Все это обнадеживает, подумал Эндрю. В работе этого хирурга исключены колебания, запинки, дрожь в руках, ошибки, даже вероятность ошибки немыслима.

Такое совершенство было достигнуто благодаря специализации, — специализации, к которой человечество стремилось так страстно, что к настоящему моменту осталось очень мало роботов, обладающих собственным мозгом. Большинство из них стало простыми придатками невероятно мощного центрального компьютера, возможности которого далеко превосходили то, на что был способен мозг, ограниченный размером черепной коробки робота.

И робот-хирург на самом деле тоже не нуждался ни в чем, кроме набора датчиков и мониторов и множества приспособлений, манипулирующих инструментами, — если бы не то обстоятельство, что люди предпочитали иллюзию — и даже больше чем иллюзию, — будто их оперирует индивид, личность, а не придаток какой-то находящейся за тридевять земель машины. Так что те хирурги, у которых была частная практика, были оснащены собственными мозгами. Но этот-то, независимо от того, был у него мозг или нет, оказался настолько ограниченным, что даже не узнал в госте Эндрю Мартина, — возможно, даже никогда и не слышал о нем.

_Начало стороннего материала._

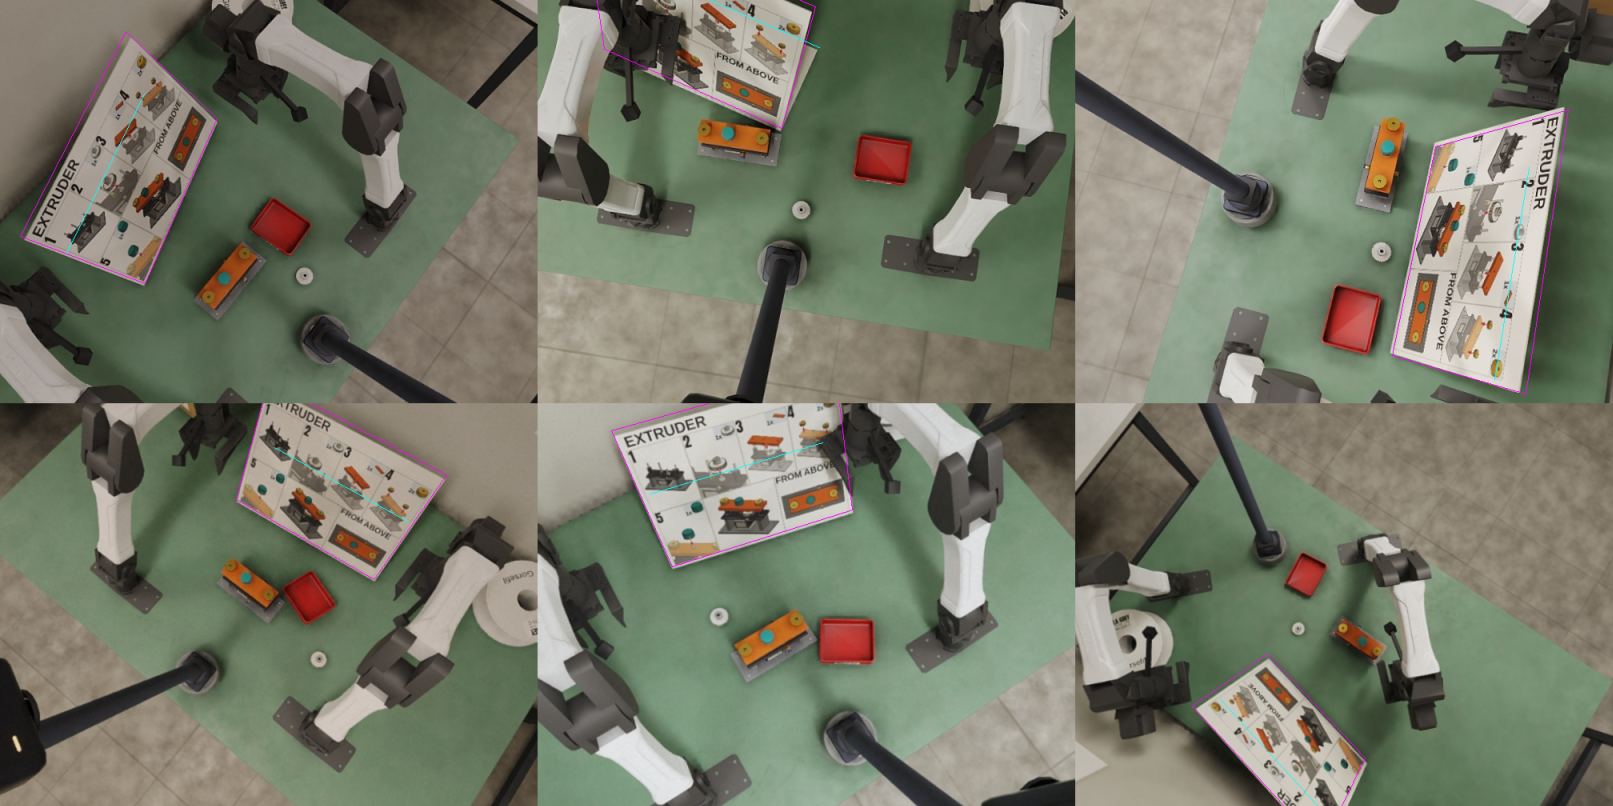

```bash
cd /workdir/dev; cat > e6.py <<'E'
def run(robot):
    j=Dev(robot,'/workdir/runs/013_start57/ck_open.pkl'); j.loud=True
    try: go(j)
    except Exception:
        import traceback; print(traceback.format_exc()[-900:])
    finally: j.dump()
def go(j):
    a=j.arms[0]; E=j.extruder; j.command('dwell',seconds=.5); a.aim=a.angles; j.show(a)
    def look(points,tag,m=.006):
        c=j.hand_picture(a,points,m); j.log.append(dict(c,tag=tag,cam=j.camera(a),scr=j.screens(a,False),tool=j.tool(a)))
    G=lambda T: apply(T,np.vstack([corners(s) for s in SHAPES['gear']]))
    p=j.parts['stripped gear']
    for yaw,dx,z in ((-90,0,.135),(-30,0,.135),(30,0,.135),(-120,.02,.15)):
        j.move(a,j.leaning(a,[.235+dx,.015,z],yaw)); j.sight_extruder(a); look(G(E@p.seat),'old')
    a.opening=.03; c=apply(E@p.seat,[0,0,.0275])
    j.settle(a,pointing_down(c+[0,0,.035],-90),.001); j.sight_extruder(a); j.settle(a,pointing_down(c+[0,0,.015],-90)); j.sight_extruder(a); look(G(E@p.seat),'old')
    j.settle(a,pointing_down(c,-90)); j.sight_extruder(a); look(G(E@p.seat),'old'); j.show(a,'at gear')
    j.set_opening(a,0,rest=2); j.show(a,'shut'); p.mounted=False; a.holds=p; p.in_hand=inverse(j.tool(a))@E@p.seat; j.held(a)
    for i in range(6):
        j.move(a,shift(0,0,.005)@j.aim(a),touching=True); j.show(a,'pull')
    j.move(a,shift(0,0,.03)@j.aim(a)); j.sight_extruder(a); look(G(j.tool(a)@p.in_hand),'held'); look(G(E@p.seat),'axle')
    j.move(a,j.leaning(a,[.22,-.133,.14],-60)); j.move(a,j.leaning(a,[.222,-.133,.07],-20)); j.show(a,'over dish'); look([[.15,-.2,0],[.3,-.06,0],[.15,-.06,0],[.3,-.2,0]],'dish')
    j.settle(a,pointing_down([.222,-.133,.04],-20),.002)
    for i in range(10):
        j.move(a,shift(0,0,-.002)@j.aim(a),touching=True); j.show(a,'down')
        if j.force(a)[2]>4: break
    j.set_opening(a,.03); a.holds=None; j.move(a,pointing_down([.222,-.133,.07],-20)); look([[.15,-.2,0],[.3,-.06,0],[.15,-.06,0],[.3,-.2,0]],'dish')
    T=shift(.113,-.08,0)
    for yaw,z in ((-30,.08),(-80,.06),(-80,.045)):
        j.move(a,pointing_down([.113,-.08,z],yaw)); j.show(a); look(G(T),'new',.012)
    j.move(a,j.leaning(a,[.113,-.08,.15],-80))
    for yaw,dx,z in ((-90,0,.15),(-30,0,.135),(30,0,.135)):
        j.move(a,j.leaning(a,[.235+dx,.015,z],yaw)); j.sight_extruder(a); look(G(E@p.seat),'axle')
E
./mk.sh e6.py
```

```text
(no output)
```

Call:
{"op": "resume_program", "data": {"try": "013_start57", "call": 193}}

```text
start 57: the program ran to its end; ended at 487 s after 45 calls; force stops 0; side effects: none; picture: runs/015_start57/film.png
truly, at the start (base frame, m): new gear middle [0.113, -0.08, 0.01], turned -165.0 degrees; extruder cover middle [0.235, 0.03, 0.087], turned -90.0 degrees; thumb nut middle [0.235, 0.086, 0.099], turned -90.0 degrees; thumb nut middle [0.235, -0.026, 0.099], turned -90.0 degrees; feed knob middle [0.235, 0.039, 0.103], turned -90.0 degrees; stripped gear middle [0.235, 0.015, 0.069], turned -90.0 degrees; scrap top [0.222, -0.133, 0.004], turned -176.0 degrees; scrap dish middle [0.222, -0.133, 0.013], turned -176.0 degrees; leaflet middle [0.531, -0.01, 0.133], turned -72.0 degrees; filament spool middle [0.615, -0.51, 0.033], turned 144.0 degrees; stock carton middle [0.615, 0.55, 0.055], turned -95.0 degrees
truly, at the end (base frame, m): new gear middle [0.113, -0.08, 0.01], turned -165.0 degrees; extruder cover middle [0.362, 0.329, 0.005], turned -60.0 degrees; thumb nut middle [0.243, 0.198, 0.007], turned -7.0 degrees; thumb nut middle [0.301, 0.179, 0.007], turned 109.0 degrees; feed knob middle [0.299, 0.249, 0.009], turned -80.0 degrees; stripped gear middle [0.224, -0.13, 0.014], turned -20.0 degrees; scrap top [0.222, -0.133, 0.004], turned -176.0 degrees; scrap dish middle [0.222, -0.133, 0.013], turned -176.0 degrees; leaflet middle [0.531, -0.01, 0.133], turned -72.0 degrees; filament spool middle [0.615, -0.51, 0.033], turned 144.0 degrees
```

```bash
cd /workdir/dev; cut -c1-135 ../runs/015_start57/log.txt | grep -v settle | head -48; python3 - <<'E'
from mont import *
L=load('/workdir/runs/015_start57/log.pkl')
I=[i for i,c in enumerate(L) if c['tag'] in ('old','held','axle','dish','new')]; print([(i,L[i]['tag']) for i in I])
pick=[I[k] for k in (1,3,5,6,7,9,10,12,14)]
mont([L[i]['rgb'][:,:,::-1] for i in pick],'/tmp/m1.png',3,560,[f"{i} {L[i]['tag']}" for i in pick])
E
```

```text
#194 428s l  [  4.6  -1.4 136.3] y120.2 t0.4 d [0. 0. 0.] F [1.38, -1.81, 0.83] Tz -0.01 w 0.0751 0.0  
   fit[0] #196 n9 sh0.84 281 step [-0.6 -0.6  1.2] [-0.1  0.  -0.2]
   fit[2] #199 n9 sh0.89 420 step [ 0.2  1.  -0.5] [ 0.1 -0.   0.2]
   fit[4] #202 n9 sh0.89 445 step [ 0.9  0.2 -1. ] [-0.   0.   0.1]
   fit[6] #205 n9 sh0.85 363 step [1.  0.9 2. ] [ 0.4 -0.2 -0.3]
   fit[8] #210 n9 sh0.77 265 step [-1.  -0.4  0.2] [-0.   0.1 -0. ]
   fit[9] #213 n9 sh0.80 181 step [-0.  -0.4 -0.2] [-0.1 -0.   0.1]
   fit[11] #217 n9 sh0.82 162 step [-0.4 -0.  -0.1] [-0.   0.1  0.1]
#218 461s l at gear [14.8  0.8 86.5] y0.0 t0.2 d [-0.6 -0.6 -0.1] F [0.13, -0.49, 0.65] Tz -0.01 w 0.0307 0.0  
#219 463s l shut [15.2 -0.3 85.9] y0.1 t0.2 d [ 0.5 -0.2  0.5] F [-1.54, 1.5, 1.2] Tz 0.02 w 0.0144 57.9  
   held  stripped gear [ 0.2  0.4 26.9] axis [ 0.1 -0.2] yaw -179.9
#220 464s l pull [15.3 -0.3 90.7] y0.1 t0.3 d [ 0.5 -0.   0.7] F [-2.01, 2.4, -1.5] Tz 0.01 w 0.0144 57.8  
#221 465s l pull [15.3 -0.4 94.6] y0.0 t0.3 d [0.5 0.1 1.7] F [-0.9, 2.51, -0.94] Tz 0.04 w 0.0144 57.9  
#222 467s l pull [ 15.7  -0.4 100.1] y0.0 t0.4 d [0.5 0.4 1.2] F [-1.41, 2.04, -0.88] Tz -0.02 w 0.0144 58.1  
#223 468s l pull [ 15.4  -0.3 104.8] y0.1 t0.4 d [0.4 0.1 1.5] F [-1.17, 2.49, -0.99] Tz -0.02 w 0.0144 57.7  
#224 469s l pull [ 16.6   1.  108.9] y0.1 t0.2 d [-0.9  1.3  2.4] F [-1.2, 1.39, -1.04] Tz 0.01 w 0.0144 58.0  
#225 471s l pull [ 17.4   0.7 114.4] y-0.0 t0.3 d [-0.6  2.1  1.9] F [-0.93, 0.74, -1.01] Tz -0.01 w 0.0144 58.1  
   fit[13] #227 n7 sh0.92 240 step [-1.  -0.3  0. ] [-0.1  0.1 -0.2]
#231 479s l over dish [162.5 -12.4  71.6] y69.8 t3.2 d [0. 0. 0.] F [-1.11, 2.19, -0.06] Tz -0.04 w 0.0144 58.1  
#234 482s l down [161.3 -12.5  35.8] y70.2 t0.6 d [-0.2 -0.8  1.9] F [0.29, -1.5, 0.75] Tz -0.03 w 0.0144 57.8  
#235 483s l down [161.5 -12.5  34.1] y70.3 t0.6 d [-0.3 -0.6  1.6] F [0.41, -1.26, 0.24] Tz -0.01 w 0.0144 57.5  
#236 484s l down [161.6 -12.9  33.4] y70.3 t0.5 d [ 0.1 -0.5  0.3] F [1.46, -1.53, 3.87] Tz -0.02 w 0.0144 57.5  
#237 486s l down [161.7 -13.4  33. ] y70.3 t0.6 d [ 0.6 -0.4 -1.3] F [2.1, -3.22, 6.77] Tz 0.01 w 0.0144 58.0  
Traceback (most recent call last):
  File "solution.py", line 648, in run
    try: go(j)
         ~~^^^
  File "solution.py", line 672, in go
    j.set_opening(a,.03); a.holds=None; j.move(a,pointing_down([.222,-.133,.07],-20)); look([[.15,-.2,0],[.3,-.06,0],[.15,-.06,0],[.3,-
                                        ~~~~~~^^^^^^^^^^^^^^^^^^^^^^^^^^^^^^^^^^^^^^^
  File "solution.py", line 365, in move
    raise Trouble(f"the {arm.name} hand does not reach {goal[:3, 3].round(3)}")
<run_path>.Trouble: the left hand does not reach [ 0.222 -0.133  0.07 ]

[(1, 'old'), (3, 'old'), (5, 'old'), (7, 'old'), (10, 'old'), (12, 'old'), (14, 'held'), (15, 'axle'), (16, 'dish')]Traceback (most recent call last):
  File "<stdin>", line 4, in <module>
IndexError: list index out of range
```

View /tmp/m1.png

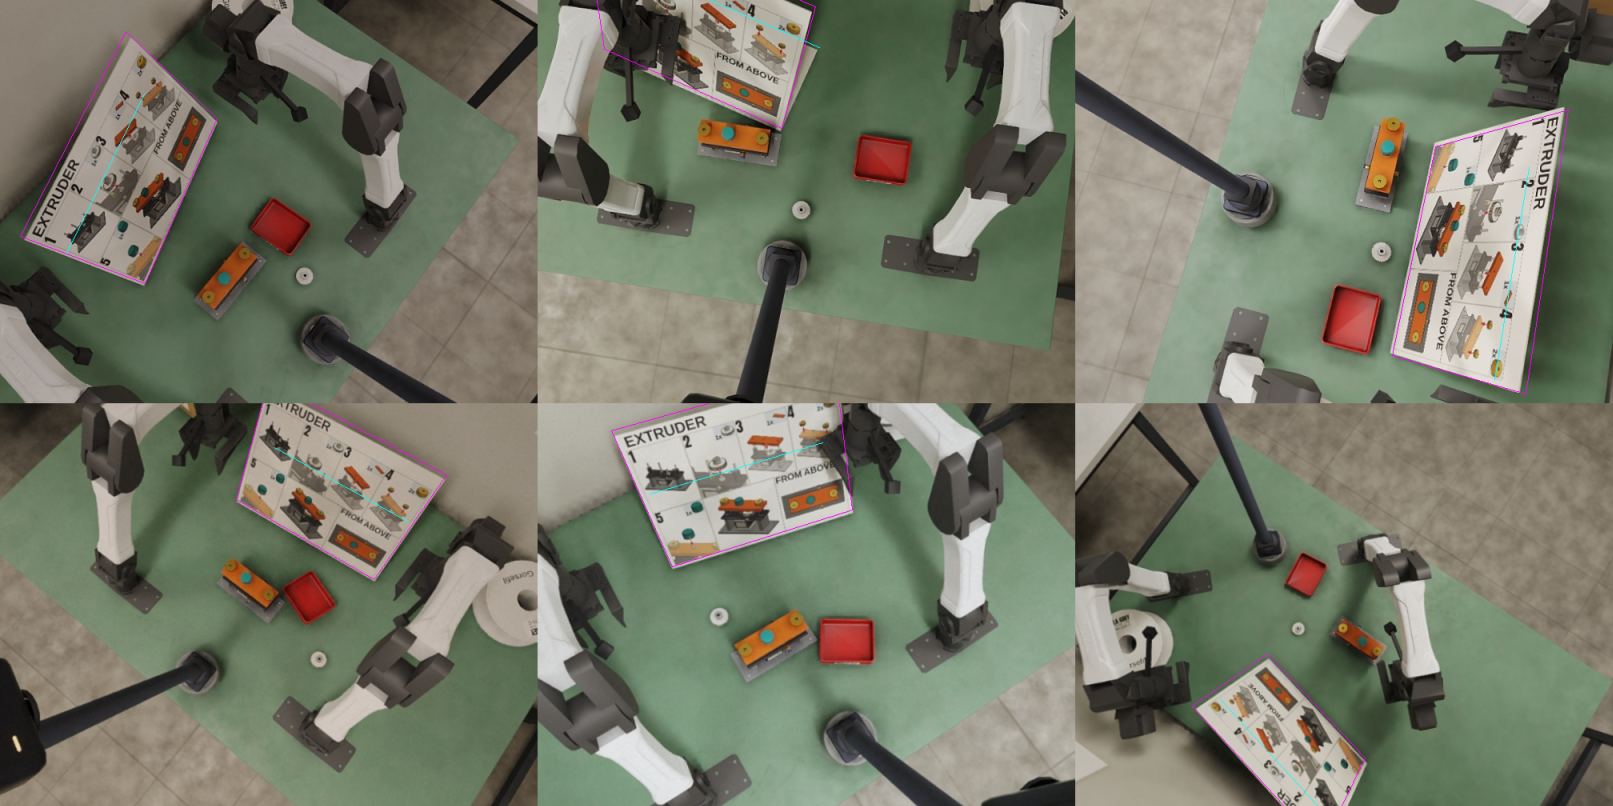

Для Эндрю это было внове. Ведь он был знаменит. Не в его вкусе было искать славы, да он и не искал ее, но слава, или, если хотите, известность, сама пришла к нему. Благодаря тому, чего он достиг, благодаря тому, чем он был. Именно не кем, ачем.

Вместо того чтобы ответить хирургу, Эндрю с внезапной непоследовательностью спросил:

— Скажите-ка мне, доктор, вам никогда не приходила в голову мысль, что хорошо бы стать человеком?

Вопрос, странный и неожиданный, застал хирурга врасплох. Некоторое время он колебался, словно сама мысль стать человеком была настолько чужда ему, что не укладывалась в позитронных связях его мозга.

Затем он вновь обрел свой апломб и невозмутимо ответил:

— Но я робот, сэр.

— А не кажется ли вам, что человеком быть лучше?

— Если бы мне была предоставлена возможность улучшить себя, сэр, я бы предпочел стать лучшим, чем теперь, хирургом. Главная цель моего существования — это хирургическая практика. Став человеком, я не стал бы лучшим хирургом, — это возможно, только если я буду более совершенным роботом. По правде говоря, я был бы очень доволен, если бы смог стать роботом более совершенной модели. »

— Но и тогда вы останетесь роботом.

— Да, конечно. И меня это вполне устраивает. Как я уже объяснил, сэр, чтобы добиться выдающихся успехов в исключительно трудном и требующем большой практики искусстве современной хирургии, необходимо быть...

— Роботом, да, — сказал с некоторым раздражением в голосе Эндрю. — Но, доктор, подумайте о неизбежном при этом раболепстве! Подумайте только: вы — самый искусный хирург на свете. Вам приходится иметь дело с тончайшими проблемами жизни и смерти. Вы оперируете самых важных персон, и, насколько мне известно, к вам приезжают пациенты и из других миров. И при этом... при этом вы — робот? И вы согласны им оставаться? И, будучи искуснейшим из хирургов, подчиняться приказам любого человека — ребенка, дурака, хама, мошенника? Ведь именно этого требует Второй Закон. И выбора у вас нет. Вот прямо сейчас я мог бы приказать вам: «Доктор, встать!» — и вам пришлось бы встать. «Постучи пальцами себя по носу!» — и вы будете стучать. Стой на одной ноге, сядь на пол, иди направо или налево — я мог бы приказать вам все, что мне в голову взбредет, и вы подчинитесь. Я мог бы приказать вам, чтобы вы разобрали себя на части — и вы сделали бы это. Вы, великий хирург! У вас нет выбора. Человек свистнет — и вы броситесь на его свист со всех ног. Разве вас не оскорбляет, что я властен заставить вас делать черт знает что, все, что мне захочется, — до неимоверности глупое, пустое или унизительное?